Fiona Smith As part of our monthly segment, Our Community Leaders - Great Australian Leaders in Focus which features the thoughts of some of Australia's great leaders, this month we feature Fiona Smith.

Fiona Smith

Fiona Smith was the chair of both the Equal Opportunity Commission and the Business Licensing Authority in Victoria and a great national campaigner on issues of equality, disability and human rights over many, many years.

In 2005, Fiona delivered an inspiring speech to the Communities in Control conference titled Leadership - Imagine the Leaders we Need and Deserve, which discussed the challenges facing community leaders. The speech is available on the website with all the other speeches from the Communities in Control conferences - at

Our Community started by asking Fiona Smith who she considered to be the three great leaders of our time?
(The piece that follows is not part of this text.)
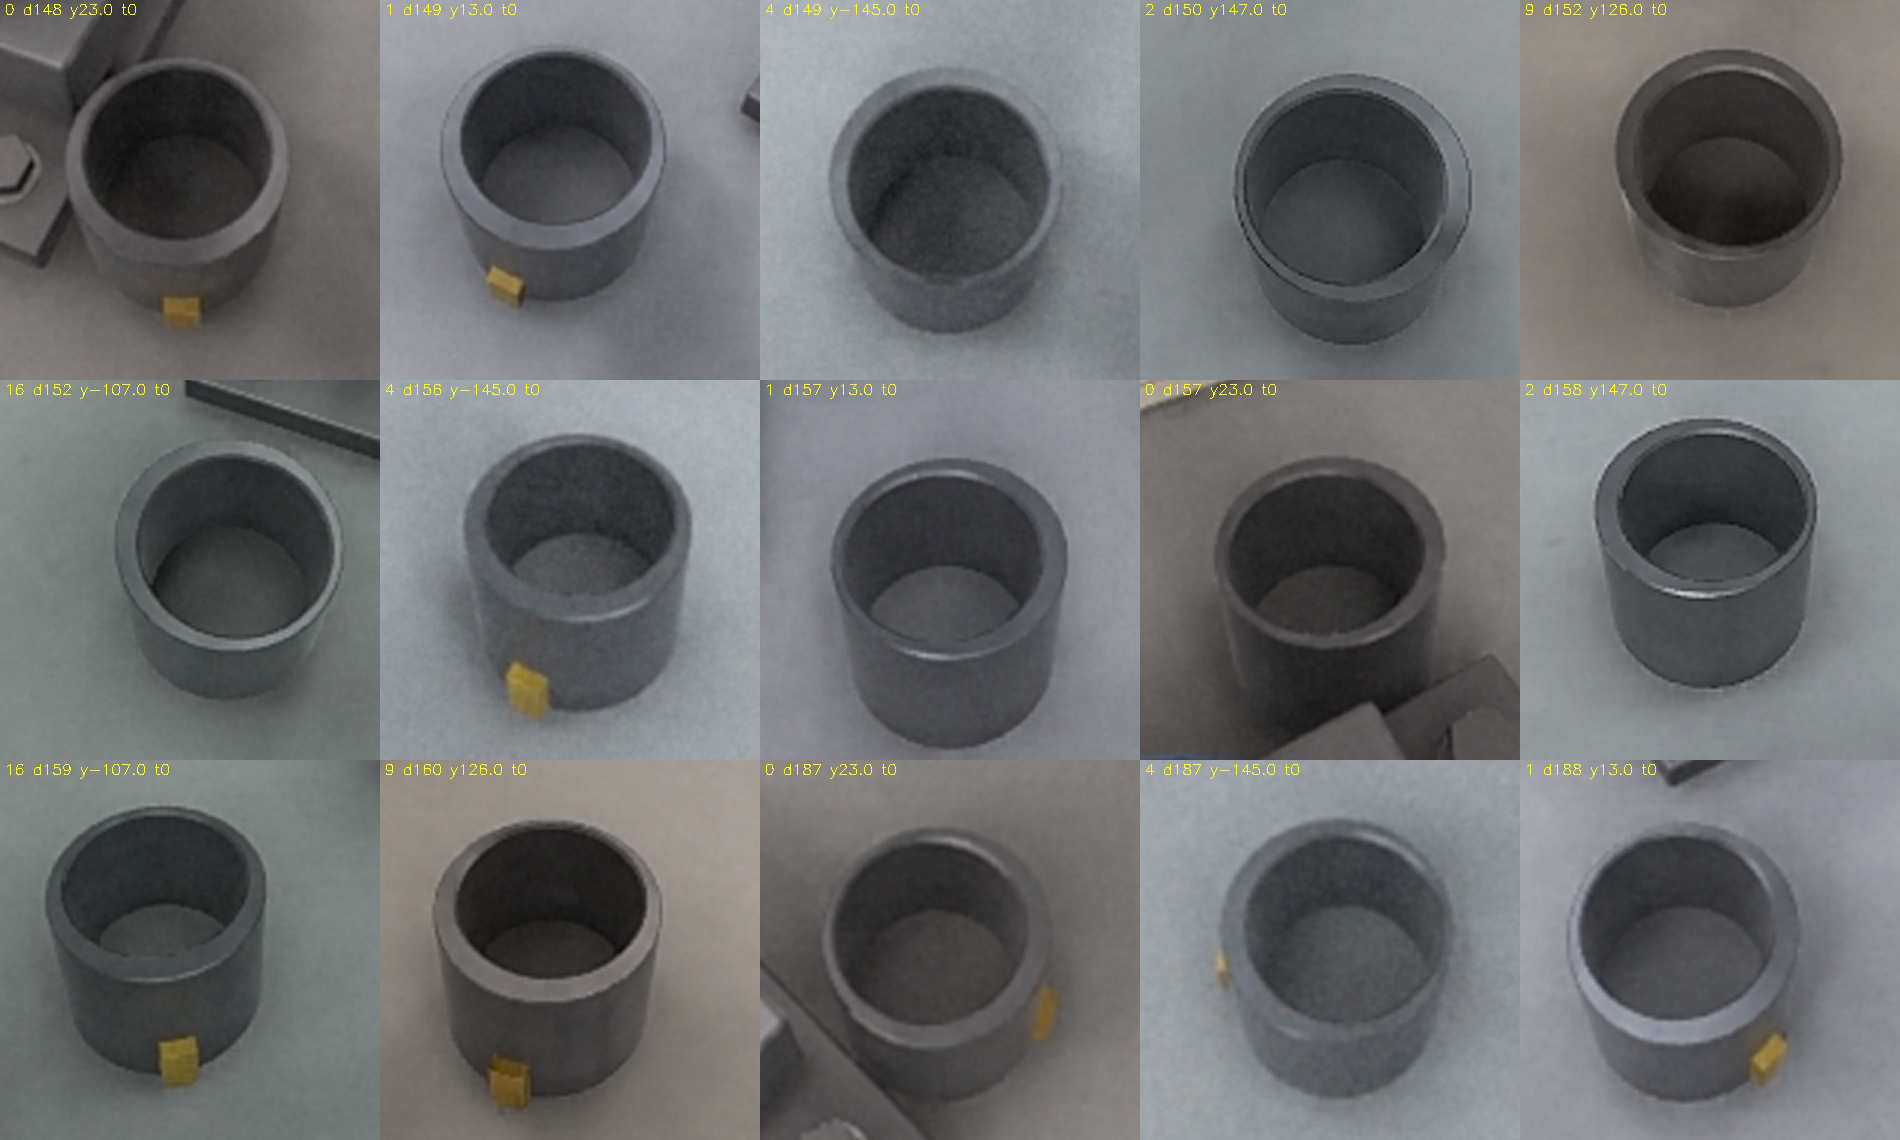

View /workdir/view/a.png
And why?

Fiona Smith:

  • Mary Robinson - for helping maintain the vigil for human rights in challenging times and doing it in a very accessible way.
  • Nelson Mandela - for demonstrating through incredible hardship that the fight for racial equality is a strategy that can and will outlast its opponents if we maintain our focus on universal human values and principles.
Close to Home:
  • Justice Michael Kirby - for being Australia's most generous public official with his time, intellect and personal honesty about being gay.

Our Community: What are the three attributes you would consider to be essential to a leader? Explain why they are important?

Fiona Smith:
  • Being driven by a clear set of values that are about respect and valuing all human beings;
  • Liking yourself and having confidence. As a leader, you invariably have to take a stand on many issues. When people don't like you for it, your inner being needs to be resilient.
  • Ability to work as a team and enjoy it. Australians have a healthy disrespect for hierarchy and you need to work in partnership to achieve your goals. No one ever achieves anything alone.

Our Community: What are the three greatest barriers to new leaders emerging in Australia? And explain their impact.

Fiona Smith:
  • Fear of failure - Some people say you only know you are getting somewhere when you can recognize your failures.
  • Systemic barriers to equality for disadvantaged communities meaning too few of their leaders emerge to tackle our community's inequalities.
  • Women's continuing inequality in the workplace, in the home and in the Board Rooms and public institutions of Australia.

Our Community: What advice would you give to a potential leader to take them to the next stage?

Fiona Smith:
  • Identify and connect with your community - no matter what forms the basis of it. For example, it could be geographic, gay, global, disability or race based.
  • Find out what issues matter to your community and help deal with them.
  • Always aim to work with people who are more talented than you and first learn to follow. You need to learn from other more seasoned leaders. This gives you insight into what motivates and binds followers; helps you see you must both lead and follow to succeed in your aims; and reinforces the importance of nurturing emerging leaders.

Our Community: Nature/nurture - are leaders born or bred?

Fiona Smith:

Both. Having good role models really helps too.

Our Community: What do you consider to be the three top leadership issues facing the nation?

Fiona Smith:
  • Reconciliation with indigenous Australian's that delivers dignity, respect and is sustainable.
  • Maintaining our safety measures for a just society including income support, industrial law protections and robust human rights and equal opportunity institutions and laws.
  • Working creatively to support our neighbours including Papua New Guinea, East Timor and Indonesia while adapting to the challenges of the emerging BRIC economies. BRIC equals Brazil, Russia, India and China.

Our Community: What insights have you gained personally on your leadership journey and how have they impacted on your style of leadership?

Fiona Smith:

I have learnt that if you are affected personally by something - like a road through your local park, being indigenous and faced with racism or having a mental illness, or as in my case, being a woman with a physical disability and daily encountering a physically inaccessible built environment - you can often articulate solutions better than the person who is not so affected.

I try and use my personal experiences to build bridges with other people whilst guarding against being typecast. I have also learnt that if you believe you and those around you can make a difference, a powerful force can be unleashed. This certainly helps to drive me.

Our Community: Who have been your own leadership mentors and how did they assist in developing your own leadership style?

Fiona Smith:

I've had many people from whom I've learnt a lot as well as some who have opened doors for me; given me challenging perspectives; and been generous with their time. I regard myself as a very lucky person.

I'd single out three women (amongst many women and men) that I have been inspired by:
  • Rhonda Galbally - for feisty advocacy for social and economic inclusion of people who are marginalized.
  • Julie McCrossin - for her humour and demonstrating with great flair how you can always act with integrity, be inclusive and fair.
  • Sister Veronica Brady - for showing that even within the most conservative of institutions, or environments, you can still be an agent for change.